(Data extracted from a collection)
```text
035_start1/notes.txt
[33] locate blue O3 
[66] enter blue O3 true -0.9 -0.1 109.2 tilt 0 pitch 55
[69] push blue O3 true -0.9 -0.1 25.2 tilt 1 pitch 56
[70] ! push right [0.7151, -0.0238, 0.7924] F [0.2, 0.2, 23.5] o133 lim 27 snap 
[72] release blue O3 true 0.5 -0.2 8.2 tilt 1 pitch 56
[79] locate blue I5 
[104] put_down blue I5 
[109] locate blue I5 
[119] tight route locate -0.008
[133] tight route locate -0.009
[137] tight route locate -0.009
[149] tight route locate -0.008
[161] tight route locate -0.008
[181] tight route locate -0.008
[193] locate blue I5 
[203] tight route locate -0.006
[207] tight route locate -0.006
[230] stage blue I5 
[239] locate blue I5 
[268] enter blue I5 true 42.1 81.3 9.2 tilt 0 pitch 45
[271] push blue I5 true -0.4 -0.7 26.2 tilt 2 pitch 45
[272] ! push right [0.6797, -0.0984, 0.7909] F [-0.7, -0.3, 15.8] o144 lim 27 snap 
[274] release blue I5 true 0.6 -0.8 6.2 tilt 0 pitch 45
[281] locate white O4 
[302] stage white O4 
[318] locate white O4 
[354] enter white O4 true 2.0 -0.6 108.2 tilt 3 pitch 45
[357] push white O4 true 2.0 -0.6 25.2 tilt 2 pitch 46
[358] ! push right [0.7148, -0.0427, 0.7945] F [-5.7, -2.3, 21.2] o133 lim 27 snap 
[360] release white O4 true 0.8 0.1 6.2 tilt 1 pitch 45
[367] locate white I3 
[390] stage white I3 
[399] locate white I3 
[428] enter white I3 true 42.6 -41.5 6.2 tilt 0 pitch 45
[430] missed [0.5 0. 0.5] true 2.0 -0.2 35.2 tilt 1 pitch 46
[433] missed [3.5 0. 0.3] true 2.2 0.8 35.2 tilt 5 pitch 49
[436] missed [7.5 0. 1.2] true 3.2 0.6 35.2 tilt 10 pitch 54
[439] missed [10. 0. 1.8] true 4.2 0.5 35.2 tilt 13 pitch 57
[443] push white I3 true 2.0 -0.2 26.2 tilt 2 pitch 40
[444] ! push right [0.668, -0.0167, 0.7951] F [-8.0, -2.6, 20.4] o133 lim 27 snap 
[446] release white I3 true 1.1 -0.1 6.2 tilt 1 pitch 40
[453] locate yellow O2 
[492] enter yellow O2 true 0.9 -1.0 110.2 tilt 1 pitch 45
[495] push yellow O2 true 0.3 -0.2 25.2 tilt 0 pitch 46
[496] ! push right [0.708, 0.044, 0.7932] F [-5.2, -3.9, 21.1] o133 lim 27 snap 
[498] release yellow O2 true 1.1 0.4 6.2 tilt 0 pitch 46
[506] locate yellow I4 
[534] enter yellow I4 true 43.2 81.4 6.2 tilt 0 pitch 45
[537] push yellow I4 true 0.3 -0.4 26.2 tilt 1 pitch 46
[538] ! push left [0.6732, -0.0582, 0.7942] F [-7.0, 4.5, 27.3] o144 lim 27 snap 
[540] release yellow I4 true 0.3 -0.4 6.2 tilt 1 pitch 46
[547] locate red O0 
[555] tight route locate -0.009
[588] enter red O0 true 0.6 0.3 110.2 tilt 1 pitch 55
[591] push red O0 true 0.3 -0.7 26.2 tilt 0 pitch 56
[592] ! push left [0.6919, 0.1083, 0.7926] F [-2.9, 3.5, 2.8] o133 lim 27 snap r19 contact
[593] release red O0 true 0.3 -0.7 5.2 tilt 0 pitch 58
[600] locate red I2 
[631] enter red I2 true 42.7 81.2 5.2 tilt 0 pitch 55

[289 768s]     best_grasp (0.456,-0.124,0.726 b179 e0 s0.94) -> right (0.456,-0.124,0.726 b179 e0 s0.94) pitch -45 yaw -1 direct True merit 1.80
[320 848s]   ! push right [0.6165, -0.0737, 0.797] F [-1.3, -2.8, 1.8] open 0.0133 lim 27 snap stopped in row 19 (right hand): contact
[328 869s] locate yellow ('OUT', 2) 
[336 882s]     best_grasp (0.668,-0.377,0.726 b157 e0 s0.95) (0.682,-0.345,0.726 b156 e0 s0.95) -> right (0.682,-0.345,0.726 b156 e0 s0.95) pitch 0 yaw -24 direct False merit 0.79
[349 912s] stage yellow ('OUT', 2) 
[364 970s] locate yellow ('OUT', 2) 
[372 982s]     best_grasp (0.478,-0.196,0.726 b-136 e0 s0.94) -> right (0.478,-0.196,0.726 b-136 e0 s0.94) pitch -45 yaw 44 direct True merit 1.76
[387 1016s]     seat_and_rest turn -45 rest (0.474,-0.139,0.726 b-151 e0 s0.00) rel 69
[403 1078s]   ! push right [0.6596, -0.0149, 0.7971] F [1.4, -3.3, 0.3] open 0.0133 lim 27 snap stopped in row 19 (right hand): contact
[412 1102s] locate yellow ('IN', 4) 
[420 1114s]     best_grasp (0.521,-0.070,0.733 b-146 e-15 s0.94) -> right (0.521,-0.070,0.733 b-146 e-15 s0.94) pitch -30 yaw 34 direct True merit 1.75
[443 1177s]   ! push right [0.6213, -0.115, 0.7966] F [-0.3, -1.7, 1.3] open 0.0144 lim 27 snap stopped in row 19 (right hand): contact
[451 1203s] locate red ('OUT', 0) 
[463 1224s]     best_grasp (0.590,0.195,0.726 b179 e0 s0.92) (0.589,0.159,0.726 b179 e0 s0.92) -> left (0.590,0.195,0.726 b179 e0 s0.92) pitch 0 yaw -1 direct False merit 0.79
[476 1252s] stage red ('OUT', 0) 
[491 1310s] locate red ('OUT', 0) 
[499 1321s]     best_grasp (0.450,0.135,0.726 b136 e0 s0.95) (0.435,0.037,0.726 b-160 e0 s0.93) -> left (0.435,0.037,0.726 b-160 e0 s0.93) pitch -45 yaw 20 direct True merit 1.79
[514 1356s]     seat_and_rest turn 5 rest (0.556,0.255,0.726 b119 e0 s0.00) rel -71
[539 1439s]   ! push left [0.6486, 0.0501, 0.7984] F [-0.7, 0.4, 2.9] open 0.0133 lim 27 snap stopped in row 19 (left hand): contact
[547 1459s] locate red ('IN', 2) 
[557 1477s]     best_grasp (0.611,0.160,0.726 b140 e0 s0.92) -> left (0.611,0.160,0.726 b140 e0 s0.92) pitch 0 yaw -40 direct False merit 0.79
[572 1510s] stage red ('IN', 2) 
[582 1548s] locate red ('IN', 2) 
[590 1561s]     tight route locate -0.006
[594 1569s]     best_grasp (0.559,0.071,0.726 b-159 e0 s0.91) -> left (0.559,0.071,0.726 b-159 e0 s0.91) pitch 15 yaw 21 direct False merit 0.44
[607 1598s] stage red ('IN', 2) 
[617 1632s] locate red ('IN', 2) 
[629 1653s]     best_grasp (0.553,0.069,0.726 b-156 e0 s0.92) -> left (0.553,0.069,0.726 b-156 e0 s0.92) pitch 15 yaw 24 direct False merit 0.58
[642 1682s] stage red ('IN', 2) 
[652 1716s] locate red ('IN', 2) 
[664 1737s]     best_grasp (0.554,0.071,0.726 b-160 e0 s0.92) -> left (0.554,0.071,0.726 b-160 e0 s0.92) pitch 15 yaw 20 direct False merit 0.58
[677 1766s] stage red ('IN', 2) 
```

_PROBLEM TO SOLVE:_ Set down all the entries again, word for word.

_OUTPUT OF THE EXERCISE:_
```text
035_start1/notes.txt
[33] locate blue O3 
[66] enter blue O3 true -0.9 -0.1 109.2 tilt 0 pitch 55
[69] push blue O3 true -0.9 -0.1 25.2 tilt 1 pitch 56
[70] ! push right [0.7151, -0.0238, 0.7924] F [0.2, 0.2, 23.5] o133 lim 27 snap 
[72] release blue O3 true 0.5 -0.2 8.2 tilt 1 pitch 56
[79] locate blue I5 
[104] put_down blue I5 
[109] locate blue I5 
[119] tight route locate -0.008
[133] tight route locate -0.009
[137] tight route locate -0.009
[149] tight route locate -0.008
[161] tight route locate -0.008
[181] tight route locate -0.008
[193] locate blue I5 
[203] tight route locate -0.006
[207] tight route locate -0.006
[230] stage blue I5 
[239] locate blue I5 
[268] enter blue I5 true 42.1 81.3 9.2 tilt 0 pitch 45
[271] push blue I5 true -0.4 -0.7 26.2 tilt 2 pitch 45
[272] ! push right [0.6797, -0.0984, 0.7909] F [-0.7, -0.3, 15.8] o144 lim 27 snap 
[274] release blue I5 true 0.6 -0.8 6.2 tilt 0 pitch 45
[281] locate white O4 
[302] stage white O4 
[318] locate white O4 
[354] enter white O4 true 2.0 -0.6 108.2 tilt 3 pitch 45
[357] push white O4 true 2.0 -0.6 25.2 tilt 2 pitch 46
[358] ! push right [0.7148, -0.0427, 0.7945] F [-5.7, -2.3, 21.2] o133 lim 27 snap 
[360] release white O4 true 0.8 0.1 6.2 tilt 1 pitch 45
[367] locate white I3 
[390] stage white I3 
[399] locate white I3 
[428] enter white I3 true 42.6 -41.5 6.2 tilt 0 pitch 45
[430] missed [0.5 0. 0.5] true 2.0 -0.2 35.2 tilt 1 pitch 46
[433] missed [3.5 0. 0.3] true 2.2 0.8 35.2 tilt 5 pitch 49
[436] missed [7.5 0. 1.2] true 3.2 0.6 35.2 tilt 10 pitch 54
[439] missed [10. 0. 1.8] true 4.2 0.5 35.2 tilt 13 pitch 57
[443] push white I3 true 2.0 -0.2 26.2 tilt 2 pitch 40
[444] ! push right [0.668, -0.0167, 0.7951] F [-8.0, -2.6, 20.4] o133 lim 27 snap 
[446] release white I3 true 1.1 -0.1 6.2 tilt 1 pitch 40
[453] locate yellow O2 
[492] enter yellow O2 true 0.9 -1.0 110.2 tilt 1 pitch 45
[495] push yellow O2 true 0.3 -0.2 25.2 tilt 0 pitch 46
[496] ! push right [0.708, 0.044, 0.7932] F [-5.2, -3.9, 21.1] o133 lim 27 snap 
[498] release yellow O2 true 1.1 0.4 6.2 tilt 0 pitch 46
[506] locate yellow I4 
[534] enter yellow I4 true 43.2 81.4 6.2 tilt 0 pitch 45
[537] push yellow I4 true 0.3 -0.4 26.2 tilt 1 pitch 46
[538] ! push left [0.6732, -0.0582, 0.7942] F [-7.0, 4.5, 27.3] o144 lim 27 snap 
[540] release yellow I4 true 0.3 -0.4 6.2 tilt 1 pitch 46
[547] locate red O0 
[555] tight route locate -0.009
[588] enter red O0 true 0.6 0.3 110.2 tilt 1 pitch 55
[591] push red O0 true 0.3 -0.7 26.2 tilt 0 pitch 56
[592] ! push left [0.6919, 0.1083, 0.7926] F [-2.9, 3.5, 2.8] o133 lim 27 snap r19 contact
[593] release red O0 true 0.3 -0.7 5.2 tilt 0 pitch 58
[600] locate red I2 
[631] enter red I2 true 42.7 81.2 5.2 tilt 0 pitch 55

[289 768s]     best_grasp (0.456,-0.124,0.726 b179 e0 s0.94) -> right (0.456,-0.124,0.726 b179 e0 s0.94) pitch -45 yaw -1 direct True merit 1.80
[320 848s]   ! push right [0.6165, -0.0737, 0.797] F [-1.3, -2.8, 1.8] open 0.0133 lim 27 snap stopped in row 19 (right hand): contact
[328 869s] locate yellow ('OUT', 2) 
[336 882s]     best_grasp (0.668,-0.377,0.726 b157 e0 s0.95) (0.682,-0.345,0.726 b156 e0 s0.95) -> right (0.682,-0.345,0.726 b156 e0 s0.95) pitch 0 yaw -24 direct False merit 0.79
[349 912s] stage yellow ('OUT', 2) 
[364 970s] locate yellow ('OUT', 2) 
[372 982s]     best_grasp (0.478,-0.196,0.726 b-136 e0 s0.94) -> right (0.478,-0.196,0.726 b-136 e0 s0.94) pitch -45 yaw 44 direct True merit 1.76
[387 1016s]     seat_and_rest turn -45 rest (0.474,-0.139,0.726 b-151 e0 s0.00) rel 69
[403 1078s]   ! push right [0.6596, -0.0149, 0.7971] F [1.4, -3.3, 0.3] open 0.0133 lim 27 snap stopped in row 19 (right hand): contact
[412 1102s] locate yellow ('IN', 4) 
[420 1114s]     best_grasp (0.521,-0.070,0.733 b-146 e-15 s0.94) -> right (0.521,-0.070,0.733 b-146 e-15 s0.94) pitch -30 yaw 34 direct True merit 1.75
[443 1177s]   ! push right [0.6213, -0.115, 0.7966] F [-0.3, -1.7, 1.3] open 0.0144 lim 27 snap stopped in row 19 (right hand): contact
[451 1203s] locate red ('OUT', 0) 
[463 1224s]     best_grasp (0.590,0.195,0.726 b179 e0 s0.92) (0.589,0.159,0.726 b179 e0 s0.92) -> left (0.590,0.195,0.726 b179 e0 s0.92) pitch 0 yaw -1 direct False merit 0.79
[476 1252s] stage red ('OUT', 0) 
[491 1310s] locate red ('OUT', 0) 
[499 1321s]     best_grasp (0.450,0.135,0.726 b136 e0 s0.95) (0.435,0.037,0.726 b-160 e0 s0.93) -> left (0.435,0.037,0.726 b-160 e0 s0.93) pitch -45 yaw 20 direct True merit 1.79
[514 1356s]     seat_and_rest turn 5 rest (0.556,0.255,0.726 b119 e0 s0.00) rel -71
[539 1439s]   ! push left [0.6486, 0.0501, 0.7984] F [-0.7, 0.4, 2.9] open 0.0133 lim 27 snap stopped in row 19 (left hand): contact
[547 1459s] locate red ('IN', 2) 
[557 1477s]     best_grasp (0.611,0.160,0.726 b140 e0 s0.92) -> left (0.611,0.160,0.726 b140 e0 s0.92) pitch 0 yaw -40 direct False merit 0.79
[572 1510s] stage red ('IN', 2) 
[582 1548s] locate red ('IN', 2) 
[590 1561s]     tight route locate -0.006
[594 1569s]     best_grasp (0.559,0.071,0.726 b-159 e0 s0.91) -> left (0.559,0.071,0.726 b-159 e0 s0.91) pitch 15 yaw 21 direct False merit 0.44
[607 1598s] stage red ('IN', 2) 
[617 1632s] locate red ('IN', 2) 
[629 1653s]     best_grasp (0.553,0.069,0.726 b-156 e0 s0.92) -> left (0.553,0.069,0.726 b-156 e0 s0.92) pitch 15 yaw 24 direct False merit 0.58
[642 1682s] stage red ('IN', 2) 
[652 1716s] locate red ('IN', 2) 
[664 1737s]     best_grasp (0.554,0.071,0.726 b-160 e0 s0.92) -> left (0.554,0.071,0.726 b-160 e0 s0.92) pitch 15 yaw 20 direct False merit 0.58
[677 1766s] stage red ('IN', 2) 
```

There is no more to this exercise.